Tools of the trade

by Julia Rosen
Monday, June 8, 2015

Computer technology is just one of the tools used by science illustrators, including Lynette Cook, whose conception of the dust and gas disk surrounding the star Beta Pictoris is shown here. Credit: NASA/FUSE/Lynette Cook.

Until a few decades ago, illustrators most often plied their trade with pencil and paper, ink, watercolors, or maybe airbrushed paints. While some still work in these media, most now rely heavily on computers, at least for the finished product. Some artists, like New Jersey-based illustrator Frank Ippolito, made the switch early on. “The promise was already there, so I was one of those early adopters who jumped in with both feet,” he says. For others, going digital became a necessity when clients started changing their expectations, says Lynette Cook, who previously worked as an artist and photographer at the Morrison Planetarium at the California Academy of Sciences in San Francisco.

The most common digital tools include Photoshop, and increasingly, 3-D modeling, which allows illustrators to approach subjects from different angles and to create more accurate, realistic images. “We have very high standards now for our visual effects,” says Robert Hurt, a visualization scientist for NASA’s Spitzer Space Telescope at Caltech in Pasadena, Calif.
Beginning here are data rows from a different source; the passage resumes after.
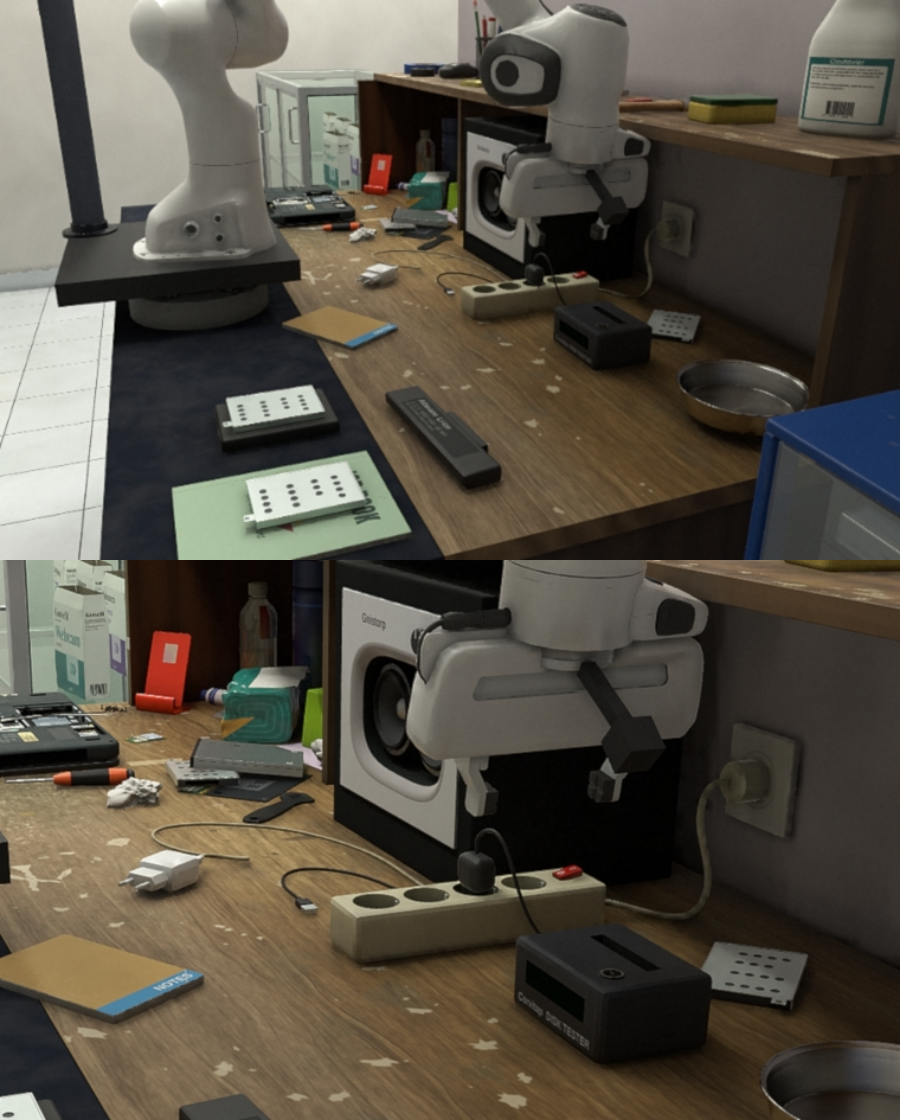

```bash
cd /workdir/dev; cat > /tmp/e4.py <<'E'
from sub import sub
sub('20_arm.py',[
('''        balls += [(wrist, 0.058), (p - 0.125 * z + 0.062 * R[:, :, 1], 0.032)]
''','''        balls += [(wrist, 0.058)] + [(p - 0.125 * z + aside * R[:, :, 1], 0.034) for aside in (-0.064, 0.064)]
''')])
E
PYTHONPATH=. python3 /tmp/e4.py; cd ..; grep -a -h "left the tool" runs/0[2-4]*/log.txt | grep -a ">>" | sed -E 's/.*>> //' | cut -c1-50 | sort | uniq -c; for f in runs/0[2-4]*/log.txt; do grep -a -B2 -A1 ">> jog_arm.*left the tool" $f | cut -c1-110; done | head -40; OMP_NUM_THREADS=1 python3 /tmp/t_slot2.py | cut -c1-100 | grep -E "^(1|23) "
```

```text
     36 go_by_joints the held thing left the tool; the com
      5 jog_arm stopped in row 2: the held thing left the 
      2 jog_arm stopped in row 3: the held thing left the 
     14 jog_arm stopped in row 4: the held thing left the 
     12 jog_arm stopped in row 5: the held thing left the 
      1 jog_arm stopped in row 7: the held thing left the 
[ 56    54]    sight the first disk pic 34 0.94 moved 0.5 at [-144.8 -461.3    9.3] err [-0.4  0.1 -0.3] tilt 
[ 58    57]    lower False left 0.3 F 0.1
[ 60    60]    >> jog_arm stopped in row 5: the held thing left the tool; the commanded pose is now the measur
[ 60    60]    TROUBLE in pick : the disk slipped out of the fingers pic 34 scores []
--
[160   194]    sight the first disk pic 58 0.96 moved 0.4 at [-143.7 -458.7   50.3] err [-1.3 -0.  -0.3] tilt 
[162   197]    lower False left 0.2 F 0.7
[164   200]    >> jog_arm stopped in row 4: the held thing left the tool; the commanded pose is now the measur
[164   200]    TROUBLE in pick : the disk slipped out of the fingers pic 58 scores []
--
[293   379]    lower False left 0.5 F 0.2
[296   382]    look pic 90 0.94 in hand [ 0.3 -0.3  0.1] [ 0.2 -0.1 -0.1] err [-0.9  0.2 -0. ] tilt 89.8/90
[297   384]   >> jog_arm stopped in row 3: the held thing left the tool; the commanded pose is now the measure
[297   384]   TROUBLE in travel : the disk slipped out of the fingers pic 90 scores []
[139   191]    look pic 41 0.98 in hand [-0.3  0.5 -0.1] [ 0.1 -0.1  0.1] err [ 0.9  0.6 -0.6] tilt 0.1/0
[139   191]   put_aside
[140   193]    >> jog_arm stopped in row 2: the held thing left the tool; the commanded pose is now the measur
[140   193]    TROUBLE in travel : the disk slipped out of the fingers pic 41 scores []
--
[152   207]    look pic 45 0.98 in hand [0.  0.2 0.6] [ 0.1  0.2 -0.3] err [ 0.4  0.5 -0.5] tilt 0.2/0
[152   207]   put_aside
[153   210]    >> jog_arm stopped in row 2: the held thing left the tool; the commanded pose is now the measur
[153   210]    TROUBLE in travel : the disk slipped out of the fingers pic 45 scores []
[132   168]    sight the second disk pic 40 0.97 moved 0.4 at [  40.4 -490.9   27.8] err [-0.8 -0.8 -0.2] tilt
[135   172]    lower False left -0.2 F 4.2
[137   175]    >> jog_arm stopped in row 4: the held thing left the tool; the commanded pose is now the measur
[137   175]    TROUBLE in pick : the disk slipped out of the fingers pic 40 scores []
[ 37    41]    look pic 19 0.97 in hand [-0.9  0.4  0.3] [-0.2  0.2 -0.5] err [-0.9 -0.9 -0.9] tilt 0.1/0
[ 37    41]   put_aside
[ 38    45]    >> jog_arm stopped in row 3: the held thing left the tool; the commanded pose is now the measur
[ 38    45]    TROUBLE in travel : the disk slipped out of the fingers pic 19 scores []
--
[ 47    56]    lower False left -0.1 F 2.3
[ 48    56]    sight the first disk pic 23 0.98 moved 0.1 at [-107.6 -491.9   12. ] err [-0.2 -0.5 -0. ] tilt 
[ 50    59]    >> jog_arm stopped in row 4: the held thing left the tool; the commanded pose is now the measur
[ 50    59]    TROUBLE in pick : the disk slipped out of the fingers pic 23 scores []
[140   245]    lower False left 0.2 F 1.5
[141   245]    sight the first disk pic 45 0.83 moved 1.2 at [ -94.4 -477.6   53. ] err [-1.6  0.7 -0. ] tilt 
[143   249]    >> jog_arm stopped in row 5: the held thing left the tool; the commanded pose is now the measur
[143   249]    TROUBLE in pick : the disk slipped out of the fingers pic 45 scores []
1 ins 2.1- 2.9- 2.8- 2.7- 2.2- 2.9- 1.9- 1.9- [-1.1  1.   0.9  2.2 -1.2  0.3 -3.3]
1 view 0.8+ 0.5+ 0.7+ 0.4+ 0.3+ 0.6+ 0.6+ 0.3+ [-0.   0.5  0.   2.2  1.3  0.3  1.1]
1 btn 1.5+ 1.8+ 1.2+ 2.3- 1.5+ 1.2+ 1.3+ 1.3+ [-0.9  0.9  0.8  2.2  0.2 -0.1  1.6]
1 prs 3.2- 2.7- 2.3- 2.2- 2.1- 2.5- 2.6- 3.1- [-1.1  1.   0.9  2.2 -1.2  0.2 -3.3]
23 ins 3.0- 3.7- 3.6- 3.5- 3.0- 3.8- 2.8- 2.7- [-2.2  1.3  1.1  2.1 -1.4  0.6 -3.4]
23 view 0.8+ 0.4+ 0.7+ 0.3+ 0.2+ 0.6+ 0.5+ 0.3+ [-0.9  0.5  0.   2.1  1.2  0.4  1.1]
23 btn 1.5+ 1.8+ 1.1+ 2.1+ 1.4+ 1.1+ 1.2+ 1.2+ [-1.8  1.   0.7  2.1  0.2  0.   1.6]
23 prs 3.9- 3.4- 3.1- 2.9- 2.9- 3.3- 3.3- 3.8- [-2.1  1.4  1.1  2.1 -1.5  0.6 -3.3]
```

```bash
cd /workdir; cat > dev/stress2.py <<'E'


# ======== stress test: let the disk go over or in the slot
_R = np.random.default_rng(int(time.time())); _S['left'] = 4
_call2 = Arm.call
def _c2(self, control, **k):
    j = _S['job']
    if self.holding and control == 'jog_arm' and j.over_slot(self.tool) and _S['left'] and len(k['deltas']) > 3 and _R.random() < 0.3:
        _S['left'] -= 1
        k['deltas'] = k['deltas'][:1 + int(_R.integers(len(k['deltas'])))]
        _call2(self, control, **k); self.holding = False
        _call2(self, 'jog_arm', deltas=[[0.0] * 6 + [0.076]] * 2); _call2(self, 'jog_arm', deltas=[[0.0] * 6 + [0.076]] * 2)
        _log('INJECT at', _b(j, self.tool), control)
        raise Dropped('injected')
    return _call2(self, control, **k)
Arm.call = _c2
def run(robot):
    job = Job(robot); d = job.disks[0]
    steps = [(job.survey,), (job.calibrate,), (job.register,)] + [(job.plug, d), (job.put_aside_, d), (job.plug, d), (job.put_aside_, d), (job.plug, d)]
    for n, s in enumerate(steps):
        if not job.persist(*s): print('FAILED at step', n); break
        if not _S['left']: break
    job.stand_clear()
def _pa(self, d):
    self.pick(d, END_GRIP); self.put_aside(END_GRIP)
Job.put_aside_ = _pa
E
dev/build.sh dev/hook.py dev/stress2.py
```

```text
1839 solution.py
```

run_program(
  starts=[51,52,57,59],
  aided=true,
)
The best computer graphics in the world come from the television and movie industry, says Horace Mitchell, director of the Science Visualization Studio at NASA’s Goddard Space Flight Center in Greenbelt, Md. So, Mitchell’s team uses the same tools that Hollywood does to create stunning images and videos, including an animation program called Maya and a Pixar product called RenderMan.

Early science illustrators worked with much more rudimentary tools, including woodcuts, like this cow from "Historiae animalium," one of the first encyclopedias of zoology based on scientific observation, which was compiled by 16th-century Swiss naturalist Conrad Gessner. Credit: public domain.

Although digital tools require more investment than traditional media, and perhaps some additional training, some illustrators also see practical benefits. “Going digital made things so much easier,” says Texas-based illustrator Pat Rawlings. Revising used to mean sketching or painting a subject over and over, and sending it back to scientists and editors for comments. Now, he says, “you can do really radical changes down to the last 30 minutes before you submit it.” And then, illustrators just shoot off an email. “No more putting things in FedEx and shipping them across the country,” Cook says.

But there’s still a place for old-fashioned art skills. “I think a lot on paper,” Ippolito says, especially for hard-to-grasp subjects. “There, it’s almost a ghost you are pursuing.”

And illustrators still need to hone their aesthetic sensibilities, which for the students of Ann Caudle, director of the Science Illustration Graduate Certificate program at California State University at Monterey Bay, means starting with the basics. A computer is “a big tool in the toolbox of the science illustrator,” she says, but “it can’t replace drawing skills.”